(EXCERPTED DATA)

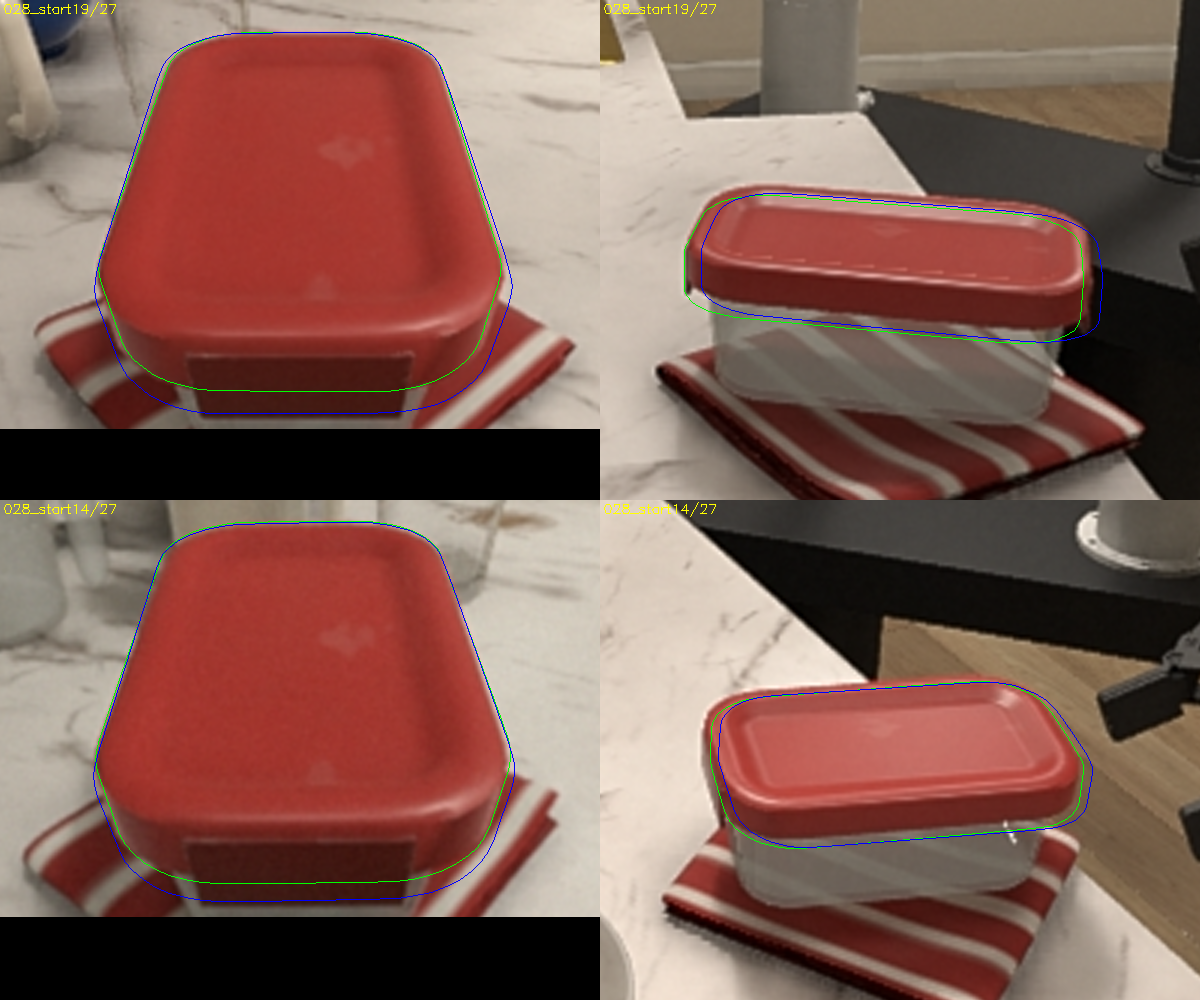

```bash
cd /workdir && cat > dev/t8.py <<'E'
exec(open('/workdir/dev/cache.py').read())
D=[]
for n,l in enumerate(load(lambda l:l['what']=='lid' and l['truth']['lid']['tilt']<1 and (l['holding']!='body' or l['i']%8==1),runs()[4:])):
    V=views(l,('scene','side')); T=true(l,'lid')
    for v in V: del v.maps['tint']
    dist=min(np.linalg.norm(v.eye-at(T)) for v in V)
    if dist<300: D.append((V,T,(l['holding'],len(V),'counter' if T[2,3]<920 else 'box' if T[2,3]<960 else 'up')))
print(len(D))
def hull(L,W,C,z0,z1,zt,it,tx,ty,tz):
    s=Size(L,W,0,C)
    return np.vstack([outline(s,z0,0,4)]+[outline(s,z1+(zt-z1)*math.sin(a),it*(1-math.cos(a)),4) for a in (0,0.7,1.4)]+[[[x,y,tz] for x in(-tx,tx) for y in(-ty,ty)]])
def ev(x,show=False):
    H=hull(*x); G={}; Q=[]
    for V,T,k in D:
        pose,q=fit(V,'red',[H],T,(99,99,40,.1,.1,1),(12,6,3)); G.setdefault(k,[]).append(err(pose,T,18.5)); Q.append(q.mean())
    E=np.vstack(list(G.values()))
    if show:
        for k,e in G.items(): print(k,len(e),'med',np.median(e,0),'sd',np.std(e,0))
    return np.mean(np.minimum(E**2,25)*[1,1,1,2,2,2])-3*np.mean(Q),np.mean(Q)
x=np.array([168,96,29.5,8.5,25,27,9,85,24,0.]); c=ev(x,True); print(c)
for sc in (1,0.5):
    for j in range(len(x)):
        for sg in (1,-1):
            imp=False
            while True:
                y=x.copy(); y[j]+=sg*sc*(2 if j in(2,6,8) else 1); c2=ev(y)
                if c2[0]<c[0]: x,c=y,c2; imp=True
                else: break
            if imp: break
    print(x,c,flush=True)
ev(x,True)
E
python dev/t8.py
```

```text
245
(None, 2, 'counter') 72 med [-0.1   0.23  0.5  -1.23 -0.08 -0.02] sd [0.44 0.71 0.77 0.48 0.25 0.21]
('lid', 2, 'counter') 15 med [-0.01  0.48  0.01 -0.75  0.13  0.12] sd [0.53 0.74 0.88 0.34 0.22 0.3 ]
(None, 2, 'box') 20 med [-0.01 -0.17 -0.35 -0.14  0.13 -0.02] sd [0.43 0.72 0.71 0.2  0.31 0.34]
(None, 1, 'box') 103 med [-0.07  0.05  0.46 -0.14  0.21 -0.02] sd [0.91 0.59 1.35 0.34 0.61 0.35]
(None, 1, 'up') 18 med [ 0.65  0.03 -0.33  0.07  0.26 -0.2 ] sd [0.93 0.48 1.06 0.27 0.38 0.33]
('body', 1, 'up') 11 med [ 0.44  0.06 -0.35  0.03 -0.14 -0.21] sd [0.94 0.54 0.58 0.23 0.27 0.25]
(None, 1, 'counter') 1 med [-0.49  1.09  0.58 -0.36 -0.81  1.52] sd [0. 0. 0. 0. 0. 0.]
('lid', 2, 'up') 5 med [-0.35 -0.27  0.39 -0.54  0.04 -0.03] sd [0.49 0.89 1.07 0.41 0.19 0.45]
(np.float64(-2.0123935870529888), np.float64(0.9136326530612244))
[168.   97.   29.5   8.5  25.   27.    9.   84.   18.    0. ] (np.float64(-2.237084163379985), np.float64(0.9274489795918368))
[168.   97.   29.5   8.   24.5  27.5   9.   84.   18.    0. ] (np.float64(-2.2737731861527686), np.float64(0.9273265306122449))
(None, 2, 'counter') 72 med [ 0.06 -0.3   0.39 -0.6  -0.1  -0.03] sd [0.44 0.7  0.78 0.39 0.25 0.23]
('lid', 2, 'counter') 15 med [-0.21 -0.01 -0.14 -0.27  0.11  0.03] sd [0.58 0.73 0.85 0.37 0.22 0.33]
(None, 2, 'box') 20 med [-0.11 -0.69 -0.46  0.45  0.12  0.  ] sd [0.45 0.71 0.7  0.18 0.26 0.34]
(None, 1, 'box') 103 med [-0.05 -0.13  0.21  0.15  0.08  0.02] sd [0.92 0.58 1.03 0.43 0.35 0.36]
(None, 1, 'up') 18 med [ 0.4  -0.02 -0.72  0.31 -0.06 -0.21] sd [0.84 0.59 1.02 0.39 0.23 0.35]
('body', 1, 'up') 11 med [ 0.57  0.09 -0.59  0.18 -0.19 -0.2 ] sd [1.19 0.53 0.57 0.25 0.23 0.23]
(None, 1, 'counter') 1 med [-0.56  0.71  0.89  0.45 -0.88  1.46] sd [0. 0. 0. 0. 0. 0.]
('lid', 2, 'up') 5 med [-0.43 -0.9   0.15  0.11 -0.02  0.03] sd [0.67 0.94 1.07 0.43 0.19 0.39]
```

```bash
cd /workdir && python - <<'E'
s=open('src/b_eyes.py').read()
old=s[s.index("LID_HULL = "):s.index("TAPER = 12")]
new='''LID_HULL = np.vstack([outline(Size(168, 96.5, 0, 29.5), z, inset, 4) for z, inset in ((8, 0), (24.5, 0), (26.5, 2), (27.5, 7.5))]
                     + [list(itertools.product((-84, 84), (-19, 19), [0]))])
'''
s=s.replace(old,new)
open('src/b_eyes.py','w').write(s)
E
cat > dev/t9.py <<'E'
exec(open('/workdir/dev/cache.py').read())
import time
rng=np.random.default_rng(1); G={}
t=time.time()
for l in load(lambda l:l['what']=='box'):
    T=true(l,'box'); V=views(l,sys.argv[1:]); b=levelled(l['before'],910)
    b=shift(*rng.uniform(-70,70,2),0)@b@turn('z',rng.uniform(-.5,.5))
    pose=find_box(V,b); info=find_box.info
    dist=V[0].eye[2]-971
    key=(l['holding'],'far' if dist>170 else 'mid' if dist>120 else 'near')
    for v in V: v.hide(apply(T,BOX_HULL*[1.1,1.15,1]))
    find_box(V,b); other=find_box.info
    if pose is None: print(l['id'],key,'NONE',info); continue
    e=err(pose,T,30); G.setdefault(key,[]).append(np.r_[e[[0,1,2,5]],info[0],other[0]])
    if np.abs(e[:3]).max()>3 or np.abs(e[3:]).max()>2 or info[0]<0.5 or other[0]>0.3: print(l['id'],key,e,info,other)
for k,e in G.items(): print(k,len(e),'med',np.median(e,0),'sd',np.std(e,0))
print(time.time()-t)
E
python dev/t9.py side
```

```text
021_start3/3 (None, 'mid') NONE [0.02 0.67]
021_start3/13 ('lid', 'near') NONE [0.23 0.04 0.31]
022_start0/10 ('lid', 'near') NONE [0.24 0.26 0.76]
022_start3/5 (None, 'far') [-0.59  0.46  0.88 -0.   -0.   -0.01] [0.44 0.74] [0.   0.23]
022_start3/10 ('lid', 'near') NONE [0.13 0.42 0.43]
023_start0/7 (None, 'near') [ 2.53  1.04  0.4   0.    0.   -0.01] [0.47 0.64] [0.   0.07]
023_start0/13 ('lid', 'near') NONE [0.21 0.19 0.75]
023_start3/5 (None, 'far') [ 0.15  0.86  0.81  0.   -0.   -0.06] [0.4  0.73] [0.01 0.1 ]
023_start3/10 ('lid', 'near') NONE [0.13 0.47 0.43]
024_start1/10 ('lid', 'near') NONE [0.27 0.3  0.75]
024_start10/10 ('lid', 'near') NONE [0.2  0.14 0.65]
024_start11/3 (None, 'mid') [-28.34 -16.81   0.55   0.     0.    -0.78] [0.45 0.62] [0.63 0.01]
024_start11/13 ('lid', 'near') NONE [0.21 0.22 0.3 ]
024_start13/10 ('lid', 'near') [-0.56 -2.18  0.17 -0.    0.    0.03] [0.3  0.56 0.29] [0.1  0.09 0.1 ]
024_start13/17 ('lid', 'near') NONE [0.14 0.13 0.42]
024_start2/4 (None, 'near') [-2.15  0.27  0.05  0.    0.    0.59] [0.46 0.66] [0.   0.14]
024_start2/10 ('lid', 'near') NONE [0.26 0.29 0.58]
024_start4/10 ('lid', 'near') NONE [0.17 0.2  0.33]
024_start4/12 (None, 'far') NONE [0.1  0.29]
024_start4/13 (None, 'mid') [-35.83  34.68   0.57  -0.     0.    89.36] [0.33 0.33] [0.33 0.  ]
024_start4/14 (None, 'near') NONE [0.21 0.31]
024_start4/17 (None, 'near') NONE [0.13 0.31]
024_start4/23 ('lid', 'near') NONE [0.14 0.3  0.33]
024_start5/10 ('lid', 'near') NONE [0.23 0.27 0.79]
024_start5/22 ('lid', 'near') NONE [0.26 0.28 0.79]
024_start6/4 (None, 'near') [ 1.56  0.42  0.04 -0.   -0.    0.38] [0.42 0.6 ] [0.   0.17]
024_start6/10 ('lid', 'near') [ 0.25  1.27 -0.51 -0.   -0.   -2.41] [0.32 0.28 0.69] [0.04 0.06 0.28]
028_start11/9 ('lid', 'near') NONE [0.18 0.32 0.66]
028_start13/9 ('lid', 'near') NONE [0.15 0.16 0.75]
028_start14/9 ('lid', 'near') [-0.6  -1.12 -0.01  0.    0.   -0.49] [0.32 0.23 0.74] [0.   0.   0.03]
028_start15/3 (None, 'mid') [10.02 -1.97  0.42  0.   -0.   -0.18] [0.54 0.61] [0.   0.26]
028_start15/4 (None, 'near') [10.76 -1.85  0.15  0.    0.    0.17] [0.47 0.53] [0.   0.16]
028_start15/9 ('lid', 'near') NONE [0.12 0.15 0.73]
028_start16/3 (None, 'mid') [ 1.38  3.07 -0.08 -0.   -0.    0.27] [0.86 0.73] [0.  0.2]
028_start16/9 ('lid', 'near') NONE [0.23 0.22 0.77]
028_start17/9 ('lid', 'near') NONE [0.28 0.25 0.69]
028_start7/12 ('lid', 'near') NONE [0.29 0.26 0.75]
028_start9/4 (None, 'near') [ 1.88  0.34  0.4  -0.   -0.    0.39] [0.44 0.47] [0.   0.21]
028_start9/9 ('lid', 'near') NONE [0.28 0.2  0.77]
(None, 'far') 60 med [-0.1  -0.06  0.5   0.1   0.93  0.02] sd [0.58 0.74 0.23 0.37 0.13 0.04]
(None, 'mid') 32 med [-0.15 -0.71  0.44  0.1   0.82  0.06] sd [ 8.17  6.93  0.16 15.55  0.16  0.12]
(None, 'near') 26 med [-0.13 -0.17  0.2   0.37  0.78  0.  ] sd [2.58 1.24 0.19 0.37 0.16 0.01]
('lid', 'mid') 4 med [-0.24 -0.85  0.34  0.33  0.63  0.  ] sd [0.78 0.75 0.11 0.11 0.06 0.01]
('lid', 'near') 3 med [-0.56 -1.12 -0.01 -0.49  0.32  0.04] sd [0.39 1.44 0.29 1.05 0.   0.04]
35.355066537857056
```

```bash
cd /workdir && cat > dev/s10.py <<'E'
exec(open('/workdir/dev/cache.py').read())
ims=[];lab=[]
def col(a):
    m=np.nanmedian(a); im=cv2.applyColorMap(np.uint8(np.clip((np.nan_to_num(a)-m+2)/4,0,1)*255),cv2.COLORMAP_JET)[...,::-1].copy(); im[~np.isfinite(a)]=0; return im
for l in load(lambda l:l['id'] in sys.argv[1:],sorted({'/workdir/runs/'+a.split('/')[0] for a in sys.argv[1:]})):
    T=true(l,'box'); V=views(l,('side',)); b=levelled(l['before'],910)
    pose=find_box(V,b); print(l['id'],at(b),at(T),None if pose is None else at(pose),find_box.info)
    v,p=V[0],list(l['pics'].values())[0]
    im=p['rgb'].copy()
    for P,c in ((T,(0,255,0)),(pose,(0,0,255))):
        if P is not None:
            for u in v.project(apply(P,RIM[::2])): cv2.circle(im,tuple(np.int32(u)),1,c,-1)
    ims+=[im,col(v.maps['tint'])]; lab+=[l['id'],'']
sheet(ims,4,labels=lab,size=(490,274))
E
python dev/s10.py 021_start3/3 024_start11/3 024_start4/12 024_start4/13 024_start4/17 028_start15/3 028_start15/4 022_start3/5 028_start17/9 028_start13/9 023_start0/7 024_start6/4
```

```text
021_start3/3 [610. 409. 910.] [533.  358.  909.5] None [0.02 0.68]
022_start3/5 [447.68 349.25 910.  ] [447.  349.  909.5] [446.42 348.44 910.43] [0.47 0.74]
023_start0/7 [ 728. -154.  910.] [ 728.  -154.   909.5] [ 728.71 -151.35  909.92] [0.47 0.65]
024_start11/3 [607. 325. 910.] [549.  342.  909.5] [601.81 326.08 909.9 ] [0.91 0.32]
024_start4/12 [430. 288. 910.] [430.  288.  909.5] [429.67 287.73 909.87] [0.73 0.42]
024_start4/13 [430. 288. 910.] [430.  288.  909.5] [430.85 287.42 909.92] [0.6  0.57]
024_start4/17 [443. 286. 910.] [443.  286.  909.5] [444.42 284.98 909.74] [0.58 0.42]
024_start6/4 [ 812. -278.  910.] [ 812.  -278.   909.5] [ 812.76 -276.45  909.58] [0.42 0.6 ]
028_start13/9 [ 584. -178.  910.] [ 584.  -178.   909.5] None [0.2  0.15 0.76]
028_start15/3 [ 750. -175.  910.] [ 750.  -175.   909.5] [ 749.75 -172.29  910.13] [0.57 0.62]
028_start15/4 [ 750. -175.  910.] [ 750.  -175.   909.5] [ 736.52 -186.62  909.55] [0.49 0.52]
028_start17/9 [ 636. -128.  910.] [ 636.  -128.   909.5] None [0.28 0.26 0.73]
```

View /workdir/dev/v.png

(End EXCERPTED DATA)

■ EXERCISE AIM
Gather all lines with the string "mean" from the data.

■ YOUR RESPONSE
        pose,q=fit(V,'red',[H],T,(99,99,40,.1,.1,1),(12,6,3)); G.setdefault(k,[]).append(err(pose,T,18.5)); Q.append(q.mean())
    return np.mean(np.minimum(E**2,25)*[1,1,1,2,2,2])-3*np.mean(Q),np.mean(Q)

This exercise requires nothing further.